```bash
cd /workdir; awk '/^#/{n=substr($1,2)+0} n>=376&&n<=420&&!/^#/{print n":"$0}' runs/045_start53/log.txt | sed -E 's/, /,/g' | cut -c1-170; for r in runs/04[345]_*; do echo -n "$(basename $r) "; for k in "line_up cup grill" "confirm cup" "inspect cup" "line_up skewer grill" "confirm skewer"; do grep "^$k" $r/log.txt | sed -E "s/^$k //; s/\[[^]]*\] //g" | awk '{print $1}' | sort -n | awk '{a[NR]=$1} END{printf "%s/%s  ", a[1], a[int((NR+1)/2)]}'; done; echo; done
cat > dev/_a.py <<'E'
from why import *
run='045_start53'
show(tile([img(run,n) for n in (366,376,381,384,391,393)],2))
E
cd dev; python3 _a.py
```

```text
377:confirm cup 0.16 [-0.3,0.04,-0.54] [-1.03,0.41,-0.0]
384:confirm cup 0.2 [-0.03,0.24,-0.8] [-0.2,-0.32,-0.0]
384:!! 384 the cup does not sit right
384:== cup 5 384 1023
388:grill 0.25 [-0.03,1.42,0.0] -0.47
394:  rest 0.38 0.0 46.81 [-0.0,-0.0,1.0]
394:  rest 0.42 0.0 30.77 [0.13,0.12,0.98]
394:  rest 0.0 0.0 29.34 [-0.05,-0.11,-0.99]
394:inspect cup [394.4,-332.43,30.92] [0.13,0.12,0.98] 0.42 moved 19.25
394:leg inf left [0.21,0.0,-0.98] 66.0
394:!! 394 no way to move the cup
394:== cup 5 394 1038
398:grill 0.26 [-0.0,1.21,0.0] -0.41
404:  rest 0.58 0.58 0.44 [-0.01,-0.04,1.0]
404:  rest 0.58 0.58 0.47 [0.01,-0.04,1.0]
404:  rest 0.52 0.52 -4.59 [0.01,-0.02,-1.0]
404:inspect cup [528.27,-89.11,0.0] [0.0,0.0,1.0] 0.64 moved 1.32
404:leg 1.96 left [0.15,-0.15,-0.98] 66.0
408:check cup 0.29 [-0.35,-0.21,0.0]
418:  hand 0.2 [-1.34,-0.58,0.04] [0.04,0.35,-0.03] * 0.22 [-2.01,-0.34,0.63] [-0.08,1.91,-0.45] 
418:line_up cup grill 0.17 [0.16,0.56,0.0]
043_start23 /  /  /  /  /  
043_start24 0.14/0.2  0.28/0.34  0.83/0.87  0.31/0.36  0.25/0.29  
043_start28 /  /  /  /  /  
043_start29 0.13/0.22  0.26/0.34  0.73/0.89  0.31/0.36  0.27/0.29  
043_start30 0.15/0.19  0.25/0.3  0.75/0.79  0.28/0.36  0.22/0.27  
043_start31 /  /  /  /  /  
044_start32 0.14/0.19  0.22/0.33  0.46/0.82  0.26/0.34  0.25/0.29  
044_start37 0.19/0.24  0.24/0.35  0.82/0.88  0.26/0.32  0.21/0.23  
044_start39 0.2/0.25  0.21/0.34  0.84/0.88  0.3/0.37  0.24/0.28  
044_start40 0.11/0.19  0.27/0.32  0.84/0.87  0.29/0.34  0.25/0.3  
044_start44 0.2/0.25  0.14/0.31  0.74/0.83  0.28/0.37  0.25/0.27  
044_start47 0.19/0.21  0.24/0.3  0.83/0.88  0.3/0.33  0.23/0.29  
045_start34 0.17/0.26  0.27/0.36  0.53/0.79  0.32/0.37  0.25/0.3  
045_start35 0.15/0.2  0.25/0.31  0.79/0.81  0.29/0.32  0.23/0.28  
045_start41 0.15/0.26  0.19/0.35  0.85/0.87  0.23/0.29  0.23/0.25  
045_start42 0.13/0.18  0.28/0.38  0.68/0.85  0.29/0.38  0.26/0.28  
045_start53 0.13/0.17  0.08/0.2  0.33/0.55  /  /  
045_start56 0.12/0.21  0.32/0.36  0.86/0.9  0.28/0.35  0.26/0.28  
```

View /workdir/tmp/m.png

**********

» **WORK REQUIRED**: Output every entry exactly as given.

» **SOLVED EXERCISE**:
```bash
cd /workdir; awk '/^#/{n=substr($1,2)+0} n>=376&&n<=420&&!/^#/{print n":"$0}' runs/045_start53/log.txt | sed -E 's/, /,/g' | cut -c1-170; for r in runs/04[345]_*; do echo -n "$(basename $r) "; for k in "line_up cup grill" "confirm cup" "inspect cup" "line_up skewer grill" "confirm skewer"; do grep "^$k" $r/log.txt | sed -E "s/^$k //; s/\[[^]]*\] //g" | awk '{print $1}' | sort -n | awk '{a[NR]=$1} END{printf "%s/%s  ", a[1], a[int((NR+1)/2)]}'; done; echo; done
cat > dev/_a.py <<'E'
from why import *
run='045_start53'
show(tile([img(run,n) for n in (366,376,381,384,391,393)],2))
E
cd dev; python3 _a.py
```

```text
377:confirm cup 0.16 [-0.3,0.04,-0.54] [-1.03,0.41,-0.0]
384:confirm cup 0.2 [-0.03,0.24,-0.8] [-0.2,-0.32,-0.0]
384:!! 384 the cup does not sit right
384:== cup 5 384 1023
388:grill 0.25 [-0.03,1.42,0.0] -0.47
394:  rest 0.38 0.0 46.81 [-0.0,-0.0,1.0]
394:  rest 0.42 0.0 30.77 [0.13,0.12,0.98]
394:  rest 0.0 0.0 29.34 [-0.05,-0.11,-0.99]
394:inspect cup [394.4,-332.43,30.92] [0.13,0.12,0.98] 0.42 moved 19.25
394:leg inf left [0.21,0.0,-0.98] 66.0
394:!! 394 no way to move the cup
394:== cup 5 394 1038
398:grill 0.26 [-0.0,1.21,0.0] -0.41
404:  rest 0.58 0.58 0.44 [-0.01,-0.04,1.0]
404:  rest 0.58 0.58 0.47 [0.01,-0.04,1.0]
404:  rest 0.52 0.52 -4.59 [0.01,-0.02,-1.0]
404:inspect cup [528.27,-89.11,0.0] [0.0,0.0,1.0] 0.64 moved 1.32
404:leg 1.96 left [0.15,-0.15,-0.98] 66.0
408:check cup 0.29 [-0.35,-0.21,0.0]
418:  hand 0.2 [-1.34,-0.58,0.04] [0.04,0.35,-0.03] * 0.22 [-2.01,-0.34,0.63] [-0.08,1.91,-0.45] 
418:line_up cup grill 0.17 [0.16,0.56,0.0]
043_start23 /  /  /  /  /  
043_start24 0.14/0.2  0.28/0.34  0.83/0.87  0.31/0.36  0.25/0.29  
043_start28 /  /  /  /  /  
043_start29 0.13/0.22  0.26/0.34  0.73/0.89  0.31/0.36  0.27/0.29  
043_start30 0.15/0.19  0.25/0.3  0.75/0.79  0.28/0.36  0.22/0.27  
043_start31 /  /  /  /  /  
044_start32 0.14/0.19  0.22/0.33  0.46/0.82  0.26/0.34  0.25/0.29  
044_start37 0.19/0.24  0.24/0.35  0.82/0.88  0.26/0.32  0.21/0.23  
044_start39 0.2/0.25  0.21/0.34  0.84/0.88  0.3/0.37  0.24/0.28  
044_start40 0.11/0.19  0.27/0.32  0.84/0.87  0.29/0.34  0.25/0.3  
044_start44 0.2/0.25  0.14/0.31  0.74/0.83  0.28/0.37  0.25/0.27  
044_start47 0.19/0.21  0.24/0.3  0.83/0.88  0.3/0.33  0.23/0.29  
045_start34 0.17/0.26  0.27/0.36  0.53/0.79  0.32/0.37  0.25/0.3  
045_start35 0.15/0.2  0.25/0.31  0.79/0.81  0.29/0.32  0.23/0.28  
045_start41 0.15/0.26  0.19/0.35  0.85/0.87  0.23/0.29  0.23/0.25  
045_start42 0.13/0.18  0.28/0.38  0.68/0.85  0.29/0.38  0.26/0.28  
045_start53 0.13/0.17  0.08/0.2  0.33/0.55  /  /  
045_start56 0.12/0.21  0.32/0.36  0.86/0.9  0.28/0.35  0.26/0.28  
```

View /workdir/tmp/m.png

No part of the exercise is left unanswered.